Sprinkler Rule in L.A. Would Save Lives

The opinion-page article ''L.A.'s Sprinkler Rule: All Wet,'' Aug. 15, attacked the visionary plan Los Angeles County is considering to require fire sprinklers in some new homes.

Contrary to the author's specious claims, national model fire codes and standards - such as those of the National Fire Protection Association - approve the use of plastic piping and allow 3/4-inch sprinkler pipes. The author demeans the life-saving power of sprinklers by citing their limitations when confronted with forest fires and earthquakes. These are not the principal fire hazards for a typical homeowner, but account for only a tiny fraction of deaths and property damage.

Sprinklers cut the likelihood of death and loss in a home fire by one-half to two-thirds. If county officials enact this requirement, they will have acted for the good of the community and should be commended.

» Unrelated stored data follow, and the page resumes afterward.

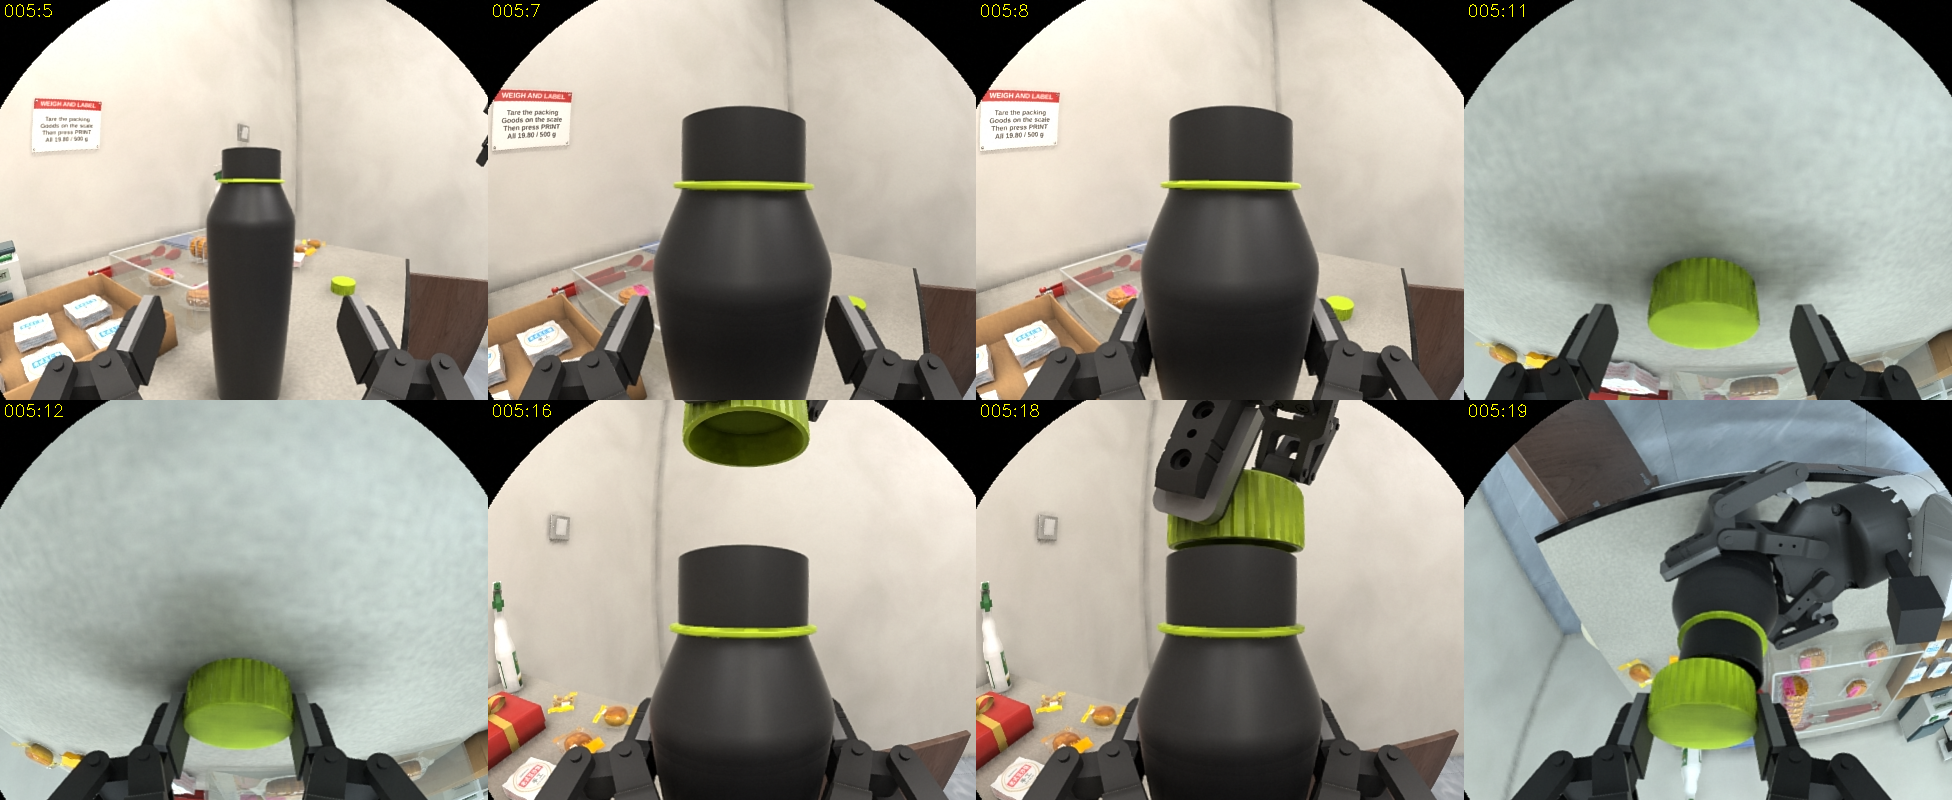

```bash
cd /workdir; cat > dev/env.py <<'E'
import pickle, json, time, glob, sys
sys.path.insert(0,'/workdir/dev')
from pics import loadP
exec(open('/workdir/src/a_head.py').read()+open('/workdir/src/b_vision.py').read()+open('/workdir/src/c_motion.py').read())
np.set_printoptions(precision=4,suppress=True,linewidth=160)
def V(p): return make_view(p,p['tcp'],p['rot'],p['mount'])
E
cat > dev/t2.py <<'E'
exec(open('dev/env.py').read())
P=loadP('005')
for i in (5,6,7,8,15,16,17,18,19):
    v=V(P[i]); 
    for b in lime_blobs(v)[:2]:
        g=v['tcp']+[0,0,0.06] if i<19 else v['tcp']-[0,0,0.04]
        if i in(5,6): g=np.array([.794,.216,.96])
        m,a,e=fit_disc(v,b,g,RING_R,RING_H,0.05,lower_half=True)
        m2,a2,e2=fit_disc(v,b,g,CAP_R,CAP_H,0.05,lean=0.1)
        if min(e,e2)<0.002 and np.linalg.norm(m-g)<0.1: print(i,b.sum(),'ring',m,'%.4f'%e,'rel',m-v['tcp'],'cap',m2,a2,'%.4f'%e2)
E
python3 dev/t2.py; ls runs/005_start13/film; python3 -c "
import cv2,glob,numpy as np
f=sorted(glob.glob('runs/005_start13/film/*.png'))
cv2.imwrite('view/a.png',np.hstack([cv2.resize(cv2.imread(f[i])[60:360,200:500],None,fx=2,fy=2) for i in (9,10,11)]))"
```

George D. Miller Quincy, Mass.


National Fire Protection Association

Writer's note: The code approves only high-temperature PVC (CTVC) which is just as expensive as copper. The codes do not approve the use of ordinary schedule 80 PVC, one-quarter the cost of copper. Yes, the code says you can use a 3/4-inch pipe to supply one or two sprinklers. However, I was referring to the main supply line. No one denies that residential fire sprinklers save lives. But the codes make them ridiculously expensive.